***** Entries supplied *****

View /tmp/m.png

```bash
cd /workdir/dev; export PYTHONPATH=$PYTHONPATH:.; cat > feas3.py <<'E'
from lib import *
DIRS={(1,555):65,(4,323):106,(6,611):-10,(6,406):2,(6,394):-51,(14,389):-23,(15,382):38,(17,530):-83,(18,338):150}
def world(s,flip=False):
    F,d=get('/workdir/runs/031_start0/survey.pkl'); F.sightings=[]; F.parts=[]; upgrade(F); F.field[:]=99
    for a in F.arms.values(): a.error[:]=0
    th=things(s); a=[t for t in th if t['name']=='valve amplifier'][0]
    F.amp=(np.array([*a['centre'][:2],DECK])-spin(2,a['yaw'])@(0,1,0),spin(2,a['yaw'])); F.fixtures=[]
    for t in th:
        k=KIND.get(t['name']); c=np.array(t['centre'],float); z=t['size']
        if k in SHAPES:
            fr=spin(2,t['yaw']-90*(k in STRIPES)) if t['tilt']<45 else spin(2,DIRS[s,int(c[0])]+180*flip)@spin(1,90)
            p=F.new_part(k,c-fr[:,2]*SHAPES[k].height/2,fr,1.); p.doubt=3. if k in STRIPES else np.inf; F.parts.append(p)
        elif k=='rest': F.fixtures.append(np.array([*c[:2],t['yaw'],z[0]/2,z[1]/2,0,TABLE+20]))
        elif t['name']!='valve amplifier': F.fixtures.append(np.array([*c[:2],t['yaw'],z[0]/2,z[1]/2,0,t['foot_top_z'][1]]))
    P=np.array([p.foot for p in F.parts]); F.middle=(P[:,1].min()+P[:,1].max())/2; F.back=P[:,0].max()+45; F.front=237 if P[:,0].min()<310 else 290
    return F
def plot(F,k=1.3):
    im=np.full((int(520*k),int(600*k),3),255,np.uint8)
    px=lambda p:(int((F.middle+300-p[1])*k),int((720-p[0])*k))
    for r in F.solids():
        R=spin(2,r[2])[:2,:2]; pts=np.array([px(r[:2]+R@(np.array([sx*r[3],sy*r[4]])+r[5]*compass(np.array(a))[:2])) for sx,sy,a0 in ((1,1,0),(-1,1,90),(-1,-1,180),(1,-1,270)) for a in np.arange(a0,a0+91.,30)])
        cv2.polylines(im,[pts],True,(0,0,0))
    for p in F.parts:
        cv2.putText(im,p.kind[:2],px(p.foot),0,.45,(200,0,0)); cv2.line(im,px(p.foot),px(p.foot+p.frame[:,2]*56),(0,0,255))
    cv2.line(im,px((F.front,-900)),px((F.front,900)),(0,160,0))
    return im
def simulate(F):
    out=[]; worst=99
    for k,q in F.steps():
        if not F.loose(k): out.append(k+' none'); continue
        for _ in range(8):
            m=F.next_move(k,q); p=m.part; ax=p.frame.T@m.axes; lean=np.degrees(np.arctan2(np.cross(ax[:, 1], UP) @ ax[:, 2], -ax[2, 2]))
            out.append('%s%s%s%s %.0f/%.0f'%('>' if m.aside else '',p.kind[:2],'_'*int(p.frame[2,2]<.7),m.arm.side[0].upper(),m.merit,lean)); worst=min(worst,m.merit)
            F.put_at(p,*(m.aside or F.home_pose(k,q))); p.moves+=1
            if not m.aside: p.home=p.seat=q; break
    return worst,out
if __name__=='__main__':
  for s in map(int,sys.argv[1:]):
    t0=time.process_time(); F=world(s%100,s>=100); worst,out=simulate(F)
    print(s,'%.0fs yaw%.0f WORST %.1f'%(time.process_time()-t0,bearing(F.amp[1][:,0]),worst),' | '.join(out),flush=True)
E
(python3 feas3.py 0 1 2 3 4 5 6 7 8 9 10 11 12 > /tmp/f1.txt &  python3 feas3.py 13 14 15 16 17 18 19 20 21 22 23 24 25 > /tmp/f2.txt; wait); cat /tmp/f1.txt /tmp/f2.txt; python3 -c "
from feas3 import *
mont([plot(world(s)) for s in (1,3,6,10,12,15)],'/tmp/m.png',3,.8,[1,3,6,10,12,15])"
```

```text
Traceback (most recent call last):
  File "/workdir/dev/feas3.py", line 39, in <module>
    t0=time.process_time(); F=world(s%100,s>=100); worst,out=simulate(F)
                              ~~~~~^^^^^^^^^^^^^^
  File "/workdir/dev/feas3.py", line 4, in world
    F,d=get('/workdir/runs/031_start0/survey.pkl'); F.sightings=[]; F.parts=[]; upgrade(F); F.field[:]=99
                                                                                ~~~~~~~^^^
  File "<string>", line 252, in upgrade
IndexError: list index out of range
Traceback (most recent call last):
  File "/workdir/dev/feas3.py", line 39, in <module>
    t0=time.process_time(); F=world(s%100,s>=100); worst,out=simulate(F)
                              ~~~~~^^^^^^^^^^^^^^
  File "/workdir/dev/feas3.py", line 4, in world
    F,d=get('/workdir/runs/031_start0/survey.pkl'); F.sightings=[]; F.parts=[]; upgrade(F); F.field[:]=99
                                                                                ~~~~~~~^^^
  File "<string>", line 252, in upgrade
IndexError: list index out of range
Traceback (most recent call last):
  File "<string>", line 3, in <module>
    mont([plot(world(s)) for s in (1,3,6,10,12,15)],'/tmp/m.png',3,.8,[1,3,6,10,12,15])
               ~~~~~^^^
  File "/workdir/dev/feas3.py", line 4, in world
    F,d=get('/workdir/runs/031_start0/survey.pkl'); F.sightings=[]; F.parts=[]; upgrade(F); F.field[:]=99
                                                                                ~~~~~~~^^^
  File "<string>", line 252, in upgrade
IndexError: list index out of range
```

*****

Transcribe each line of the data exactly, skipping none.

View /tmp/m.png

```bash
cd /workdir/dev; export PYTHONPATH=$PYTHONPATH:.; cat > feas3.py <<'E'
from lib import *
DIRS={(1,555):65,(4,323):106,(6,611):-10,(6,406):2,(6,394):-51,(14,389):-23,(15,382):38,(17,530):-83,(18,338):150}
def world(s,flip=False):
    F,d=get('/workdir/runs/031_start0/survey.pkl'); F.sightings=[]; F.parts=[]; upgrade(F); F.field[:]=99
    for a in F.arms.values(): a.error[:]=0
    th=things(s); a=[t for t in th if t['name']=='valve amplifier'][0]
    F.amp=(np.array([*a['centre'][:2],DECK])-spin(2,a['yaw'])@(0,1,0),spin(2,a['yaw'])); F.fixtures=[]
    for t in th:
        k=KIND.get(t['name']); c=np.array(t['centre'],float); z=t['size']
        if k in SHAPES:
            fr=spin(2,t['yaw']-90*(k in STRIPES)) if t['tilt']<45 else spin(2,DIRS[s,int(c[0])]+180*flip)@spin(1,90)
            p=F.new_part(k,c-fr[:,2]*SHAPES[k].height/2,fr,1.); p.doubt=3. if k in STRIPES else np.inf; F.parts.append(p)
        elif k=='rest': F.fixtures.append(np.array([*c[:2],t['yaw'],z[0]/2,z[1]/2,0,TABLE+20]))
        elif t['name']!='valve amplifier': F.fixtures.append(np.array([*c[:2],t['yaw'],z[0]/2,z[1]/2,0,t['foot_top_z'][1]]))
    P=np.array([p.foot for p in F.parts]); F.middle=(P[:,1].min()+P[:,1].max())/2; F.back=P[:,0].max()+45; F.front=237 if P[:,0].min()<310 else 290
    return F
def plot(F,k=1.3):
    im=np.full((int(520*k),int(600*k),3),255,np.uint8)
    px=lambda p:(int((F.middle+300-p[1])*k),int((720-p[0])*k))
    for r in F.solids():
        R=spin(2,r[2])[:2,:2]; pts=np.array([px(r[:2]+R@(np.array([sx*r[3],sy*r[4]])+r[5]*compass(np.array(a))[:2])) for sx,sy,a0 in ((1,1,0),(-1,1,90),(-1,-1,180),(1,-1,270)) for a in np.arange(a0,a0+91.,30)])
        cv2.polylines(im,[pts],True,(0,0,0))
    for p in F.parts:
        cv2.putText(im,p.kind[:2],px(p.foot),0,.45,(200,0,0)); cv2.line(im,px(p.foot),px(p.foot+p.frame[:,2]*56),(0,0,255))
    cv2.line(im,px((F.front,-900)),px((F.front,900)),(0,160,0))
    return im
def simulate(F):
    out=[]; worst=99
    for k,q in F.steps():
        if not F.loose(k): out.append(k+' none'); continue
        for _ in range(8):
            m=F.next_move(k,q); p=m.part; ax=p.frame.T@m.axes; lean=np.degrees(np.arctan2(np.cross(ax[:, 1], UP) @ ax[:, 2], -ax[2, 2]))
            out.append('%s%s%s%s %.0f/%.0f'%('>' if m.aside else '',p.kind[:2],'_'*int(p.frame[2,2]<.7),m.arm.side[0].upper(),m.merit,lean)); worst=min(worst,m.merit)
            F.put_at(p,*(m.aside or F.home_pose(k,q))); p.moves+=1
            if not m.aside: p.home=p.seat=q; break
    return worst,out
if __name__=='__main__':
  for s in map(int,sys.argv[1:]):
    t0=time.process_time(); F=world(s%100,s>=100); worst,out=simulate(F)
    print(s,'%.0fs yaw%.0f WORST %.1f'%(time.process_time()-t0,bearing(F.amp[1][:,0]),worst),' | '.join(out),flush=True)
E
(python3 feas3.py 0 1 2 3 4 5 6 7 8 9 10 11 12 > /tmp/f1.txt &  python3 feas3.py 13 14 15 16 17 18 19 20 21 22 23 24 25 > /tmp/f2.txt; wait); cat /tmp/f1.txt /tmp/f2.txt; python3 -c "
from feas3 import *
mont([plot(world(s)) for s in (1,3,6,10,12,15)],'/tmp/m.png',3,.8,[1,3,6,10,12,15])"
```

```text
Traceback (most recent call last):
  File "/workdir/dev/feas3.py", line 39, in <module>
    t0=time.process_time(); F=world(s%100,s>=100); worst,out=simulate(F)
                              ~~~~~^^^^^^^^^^^^^^
  File "/workdir/dev/feas3.py", line 4, in world
    F,d=get('/workdir/runs/031_start0/survey.pkl'); F.sightings=[]; F.parts=[]; upgrade(F); F.field[:]=99
                                                                                ~~~~~~~^^^
  File "<string>", line 252, in upgrade
IndexError: list index out of range
Traceback (most recent call last):
  File "/workdir/dev/feas3.py", line 39, in <module>
    t0=time.process_time(); F=world(s%100,s>=100); worst,out=simulate(F)
                              ~~~~~^^^^^^^^^^^^^^
  File "/workdir/dev/feas3.py", line 4, in world
    F,d=get('/workdir/runs/031_start0/survey.pkl'); F.sightings=[]; F.parts=[]; upgrade(F); F.field[:]=99
                                                                                ~~~~~~~^^^
  File "<string>", line 252, in upgrade
IndexError: list index out of range
Traceback (most recent call last):
  File "<string>", line 3, in <module>
    mont([plot(world(s)) for s in (1,3,6,10,12,15)],'/tmp/m.png',3,.8,[1,3,6,10,12,15])
               ~~~~~^^^
  File "/workdir/dev/feas3.py", line 4, in world
    F,d=get('/workdir/runs/031_start0/survey.pkl'); F.sightings=[]; F.parts=[]; upgrade(F); F.field[:]=99
                                                                                ~~~~~~~^^^
  File "<string>", line 252, in upgrade
IndexError: list index out of range
```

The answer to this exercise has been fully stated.